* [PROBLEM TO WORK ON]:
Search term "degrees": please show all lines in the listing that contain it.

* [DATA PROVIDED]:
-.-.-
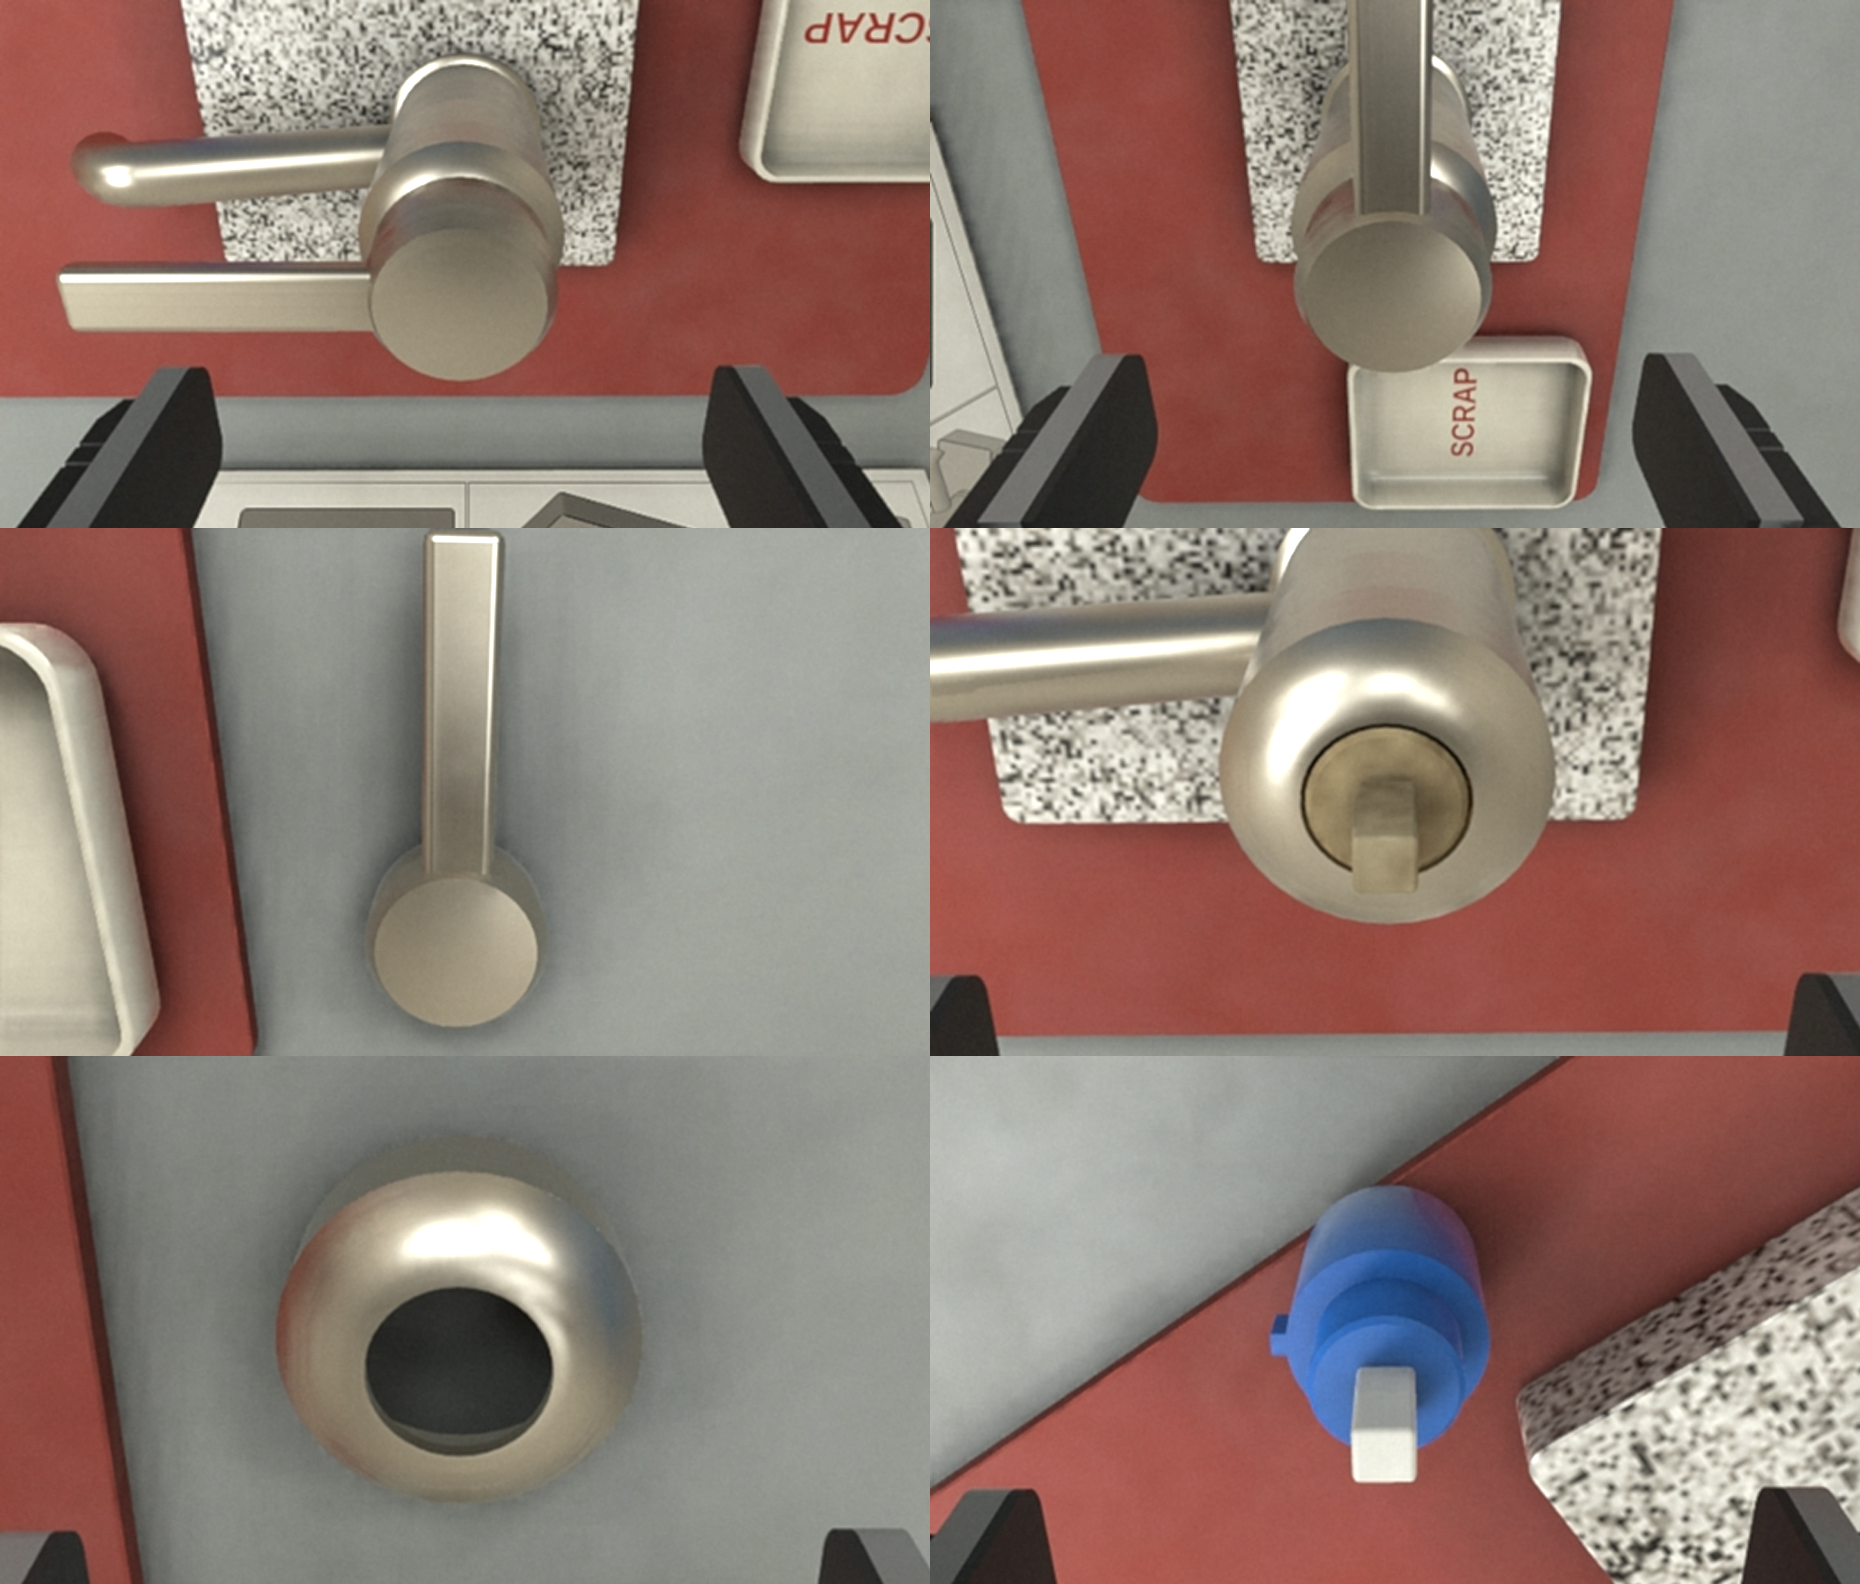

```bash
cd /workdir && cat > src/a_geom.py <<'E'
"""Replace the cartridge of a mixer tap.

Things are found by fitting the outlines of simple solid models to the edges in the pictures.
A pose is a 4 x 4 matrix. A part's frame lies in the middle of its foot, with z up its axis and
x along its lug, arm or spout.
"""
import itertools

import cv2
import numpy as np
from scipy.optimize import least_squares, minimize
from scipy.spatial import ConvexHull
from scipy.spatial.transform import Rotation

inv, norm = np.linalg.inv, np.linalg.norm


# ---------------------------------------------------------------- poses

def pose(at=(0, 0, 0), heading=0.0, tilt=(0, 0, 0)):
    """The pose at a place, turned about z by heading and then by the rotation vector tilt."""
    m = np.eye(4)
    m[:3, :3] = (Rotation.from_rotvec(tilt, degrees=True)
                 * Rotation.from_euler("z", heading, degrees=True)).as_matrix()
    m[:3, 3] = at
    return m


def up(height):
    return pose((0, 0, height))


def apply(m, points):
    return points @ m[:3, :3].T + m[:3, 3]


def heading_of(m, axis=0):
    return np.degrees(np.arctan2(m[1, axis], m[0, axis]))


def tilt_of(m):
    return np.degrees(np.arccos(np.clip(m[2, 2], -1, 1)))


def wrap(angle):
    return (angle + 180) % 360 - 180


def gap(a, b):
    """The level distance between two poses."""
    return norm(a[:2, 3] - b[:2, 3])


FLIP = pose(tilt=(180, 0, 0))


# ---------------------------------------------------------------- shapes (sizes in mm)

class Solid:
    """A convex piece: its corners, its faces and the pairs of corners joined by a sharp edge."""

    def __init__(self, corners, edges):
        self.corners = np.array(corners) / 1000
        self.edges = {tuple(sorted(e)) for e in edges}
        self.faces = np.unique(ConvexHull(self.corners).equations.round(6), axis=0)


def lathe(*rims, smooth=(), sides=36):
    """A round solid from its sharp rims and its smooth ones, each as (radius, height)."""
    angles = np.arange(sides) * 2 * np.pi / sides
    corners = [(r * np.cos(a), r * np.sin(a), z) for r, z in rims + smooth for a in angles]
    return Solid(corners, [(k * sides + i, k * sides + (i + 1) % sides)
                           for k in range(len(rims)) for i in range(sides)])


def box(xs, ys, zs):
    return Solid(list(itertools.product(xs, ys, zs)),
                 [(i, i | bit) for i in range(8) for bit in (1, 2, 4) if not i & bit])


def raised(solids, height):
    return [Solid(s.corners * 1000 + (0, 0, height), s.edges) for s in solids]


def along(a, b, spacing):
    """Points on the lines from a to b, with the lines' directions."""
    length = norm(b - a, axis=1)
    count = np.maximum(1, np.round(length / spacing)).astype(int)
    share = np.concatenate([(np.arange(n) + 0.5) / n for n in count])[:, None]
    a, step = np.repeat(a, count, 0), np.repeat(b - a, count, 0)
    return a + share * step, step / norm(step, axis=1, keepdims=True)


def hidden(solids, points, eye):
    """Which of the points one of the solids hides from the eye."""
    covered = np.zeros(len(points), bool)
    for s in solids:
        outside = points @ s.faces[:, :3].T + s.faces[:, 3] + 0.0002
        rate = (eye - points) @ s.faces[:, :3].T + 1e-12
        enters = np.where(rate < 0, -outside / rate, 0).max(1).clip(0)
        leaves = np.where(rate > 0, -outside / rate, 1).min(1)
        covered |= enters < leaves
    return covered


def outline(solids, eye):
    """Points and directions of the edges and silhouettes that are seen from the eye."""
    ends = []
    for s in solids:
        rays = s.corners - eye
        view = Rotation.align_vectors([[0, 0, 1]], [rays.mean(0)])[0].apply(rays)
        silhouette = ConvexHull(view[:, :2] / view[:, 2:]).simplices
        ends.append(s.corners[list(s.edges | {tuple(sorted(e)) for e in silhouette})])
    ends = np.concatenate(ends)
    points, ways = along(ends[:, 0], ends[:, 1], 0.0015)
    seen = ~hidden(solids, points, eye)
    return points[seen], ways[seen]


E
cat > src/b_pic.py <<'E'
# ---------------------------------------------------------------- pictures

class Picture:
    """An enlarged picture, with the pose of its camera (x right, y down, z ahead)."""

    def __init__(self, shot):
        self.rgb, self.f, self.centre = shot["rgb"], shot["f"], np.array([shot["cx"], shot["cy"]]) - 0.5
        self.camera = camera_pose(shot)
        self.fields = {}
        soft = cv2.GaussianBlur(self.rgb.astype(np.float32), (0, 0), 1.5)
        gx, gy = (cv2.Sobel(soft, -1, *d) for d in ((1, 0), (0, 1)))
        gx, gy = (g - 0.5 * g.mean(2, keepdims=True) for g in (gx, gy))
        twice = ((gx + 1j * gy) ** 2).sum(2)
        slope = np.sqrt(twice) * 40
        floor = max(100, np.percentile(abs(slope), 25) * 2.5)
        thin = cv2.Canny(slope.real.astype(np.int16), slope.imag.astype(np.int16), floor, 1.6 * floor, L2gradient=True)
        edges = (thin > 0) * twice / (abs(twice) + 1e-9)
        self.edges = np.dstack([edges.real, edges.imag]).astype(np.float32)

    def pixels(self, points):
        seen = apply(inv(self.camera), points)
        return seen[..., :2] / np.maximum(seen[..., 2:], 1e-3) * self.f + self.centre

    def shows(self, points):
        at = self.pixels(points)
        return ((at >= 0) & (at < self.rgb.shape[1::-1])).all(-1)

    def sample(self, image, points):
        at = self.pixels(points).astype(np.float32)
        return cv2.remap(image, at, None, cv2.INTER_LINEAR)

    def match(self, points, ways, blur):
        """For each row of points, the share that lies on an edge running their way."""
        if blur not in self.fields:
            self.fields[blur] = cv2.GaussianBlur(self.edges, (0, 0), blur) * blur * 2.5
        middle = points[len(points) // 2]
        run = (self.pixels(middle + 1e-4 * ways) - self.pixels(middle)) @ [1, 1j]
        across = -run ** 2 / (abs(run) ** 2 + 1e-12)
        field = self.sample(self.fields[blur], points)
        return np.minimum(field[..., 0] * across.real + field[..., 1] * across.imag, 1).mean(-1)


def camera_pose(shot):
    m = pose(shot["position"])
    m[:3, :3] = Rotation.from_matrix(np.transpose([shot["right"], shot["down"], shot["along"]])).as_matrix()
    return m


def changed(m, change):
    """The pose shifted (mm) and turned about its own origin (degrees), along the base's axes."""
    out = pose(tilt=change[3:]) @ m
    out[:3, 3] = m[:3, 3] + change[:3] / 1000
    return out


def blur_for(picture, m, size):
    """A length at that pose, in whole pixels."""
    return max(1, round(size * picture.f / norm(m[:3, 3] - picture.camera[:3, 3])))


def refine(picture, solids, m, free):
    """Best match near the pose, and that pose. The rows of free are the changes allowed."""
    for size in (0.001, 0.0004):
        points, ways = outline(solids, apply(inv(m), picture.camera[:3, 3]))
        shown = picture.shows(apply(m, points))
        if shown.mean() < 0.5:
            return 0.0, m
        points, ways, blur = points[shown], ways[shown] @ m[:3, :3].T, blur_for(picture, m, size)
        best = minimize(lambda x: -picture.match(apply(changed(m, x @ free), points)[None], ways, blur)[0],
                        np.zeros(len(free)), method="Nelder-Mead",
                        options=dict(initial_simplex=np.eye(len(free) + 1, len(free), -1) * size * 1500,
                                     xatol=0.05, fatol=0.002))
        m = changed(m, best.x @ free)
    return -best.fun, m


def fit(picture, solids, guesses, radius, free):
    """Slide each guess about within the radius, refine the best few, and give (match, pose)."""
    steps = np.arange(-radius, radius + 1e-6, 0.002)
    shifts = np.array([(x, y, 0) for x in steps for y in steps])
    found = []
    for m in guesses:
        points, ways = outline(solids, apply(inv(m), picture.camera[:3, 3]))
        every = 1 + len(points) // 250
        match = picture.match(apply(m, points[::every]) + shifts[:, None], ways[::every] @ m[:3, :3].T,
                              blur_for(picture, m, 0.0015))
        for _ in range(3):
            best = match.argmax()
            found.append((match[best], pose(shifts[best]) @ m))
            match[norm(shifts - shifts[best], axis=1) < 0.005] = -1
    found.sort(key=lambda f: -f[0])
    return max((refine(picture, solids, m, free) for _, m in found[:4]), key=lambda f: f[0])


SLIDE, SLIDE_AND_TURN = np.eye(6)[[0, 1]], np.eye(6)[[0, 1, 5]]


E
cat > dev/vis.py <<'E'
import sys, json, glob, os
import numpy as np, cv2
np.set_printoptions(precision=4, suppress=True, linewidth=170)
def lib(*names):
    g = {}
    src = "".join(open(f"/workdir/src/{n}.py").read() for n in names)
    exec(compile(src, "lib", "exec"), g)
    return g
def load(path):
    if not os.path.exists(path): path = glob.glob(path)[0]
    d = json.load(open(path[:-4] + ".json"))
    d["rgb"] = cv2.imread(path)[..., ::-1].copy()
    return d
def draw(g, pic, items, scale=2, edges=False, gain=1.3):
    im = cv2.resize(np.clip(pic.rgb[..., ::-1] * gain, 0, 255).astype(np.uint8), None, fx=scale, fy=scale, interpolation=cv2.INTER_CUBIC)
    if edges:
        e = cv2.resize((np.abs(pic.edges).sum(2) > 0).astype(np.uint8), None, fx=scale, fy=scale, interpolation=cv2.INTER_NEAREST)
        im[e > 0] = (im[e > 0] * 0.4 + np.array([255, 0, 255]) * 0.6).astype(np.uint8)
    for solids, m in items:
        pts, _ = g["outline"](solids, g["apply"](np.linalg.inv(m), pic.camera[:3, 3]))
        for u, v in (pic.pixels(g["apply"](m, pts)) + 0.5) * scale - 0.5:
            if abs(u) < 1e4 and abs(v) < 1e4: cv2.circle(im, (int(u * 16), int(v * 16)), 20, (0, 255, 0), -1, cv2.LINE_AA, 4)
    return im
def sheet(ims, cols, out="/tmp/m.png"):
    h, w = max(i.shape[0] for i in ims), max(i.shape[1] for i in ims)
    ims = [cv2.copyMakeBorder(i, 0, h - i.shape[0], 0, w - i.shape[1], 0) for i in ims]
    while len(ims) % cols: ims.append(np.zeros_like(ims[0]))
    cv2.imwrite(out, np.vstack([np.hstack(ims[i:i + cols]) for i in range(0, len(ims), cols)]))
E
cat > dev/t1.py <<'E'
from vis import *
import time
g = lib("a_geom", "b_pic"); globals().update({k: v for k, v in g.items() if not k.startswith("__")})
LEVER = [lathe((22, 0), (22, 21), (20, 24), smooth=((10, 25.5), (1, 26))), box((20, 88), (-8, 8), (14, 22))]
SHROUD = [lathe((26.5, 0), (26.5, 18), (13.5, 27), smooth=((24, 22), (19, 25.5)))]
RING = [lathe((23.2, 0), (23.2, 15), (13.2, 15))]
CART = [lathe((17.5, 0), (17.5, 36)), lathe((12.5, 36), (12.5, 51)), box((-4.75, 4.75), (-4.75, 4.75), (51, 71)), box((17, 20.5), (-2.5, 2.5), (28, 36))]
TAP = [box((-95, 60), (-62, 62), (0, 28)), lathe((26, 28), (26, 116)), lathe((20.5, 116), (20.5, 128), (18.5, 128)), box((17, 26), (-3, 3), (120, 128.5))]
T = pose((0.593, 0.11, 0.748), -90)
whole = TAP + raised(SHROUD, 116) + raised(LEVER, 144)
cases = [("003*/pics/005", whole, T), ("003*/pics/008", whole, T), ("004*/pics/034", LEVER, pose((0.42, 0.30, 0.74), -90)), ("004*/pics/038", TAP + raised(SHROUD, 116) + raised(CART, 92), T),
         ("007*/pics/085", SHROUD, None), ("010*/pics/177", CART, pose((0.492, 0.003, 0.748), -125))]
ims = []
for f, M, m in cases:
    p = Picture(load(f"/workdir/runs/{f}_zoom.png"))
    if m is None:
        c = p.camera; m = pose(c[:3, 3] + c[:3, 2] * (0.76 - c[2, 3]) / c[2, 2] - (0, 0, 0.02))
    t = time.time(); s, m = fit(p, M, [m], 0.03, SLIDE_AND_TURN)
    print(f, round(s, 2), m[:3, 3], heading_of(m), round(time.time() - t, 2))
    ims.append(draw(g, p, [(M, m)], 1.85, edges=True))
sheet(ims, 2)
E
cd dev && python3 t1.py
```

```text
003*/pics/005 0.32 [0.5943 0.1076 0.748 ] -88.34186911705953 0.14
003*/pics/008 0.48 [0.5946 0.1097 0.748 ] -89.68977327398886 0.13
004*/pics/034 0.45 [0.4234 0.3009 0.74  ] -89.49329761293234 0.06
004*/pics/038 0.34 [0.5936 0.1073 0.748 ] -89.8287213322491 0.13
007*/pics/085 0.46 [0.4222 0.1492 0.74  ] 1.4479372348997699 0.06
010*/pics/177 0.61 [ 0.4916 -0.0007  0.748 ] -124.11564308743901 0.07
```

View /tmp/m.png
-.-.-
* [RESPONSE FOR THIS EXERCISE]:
    m[:3, :3] = (Rotation.from_rotvec(tilt, degrees=True)
                 * Rotation.from_euler("z", heading, degrees=True)).as_matrix()
    return np.degrees(np.arctan2(m[1, axis], m[0, axis]))
    return np.degrees(np.arccos(np.clip(m[2, 2], -1, 1)))
    """The pose shifted (mm) and turned about its own origin (degrees), along the base's axes."""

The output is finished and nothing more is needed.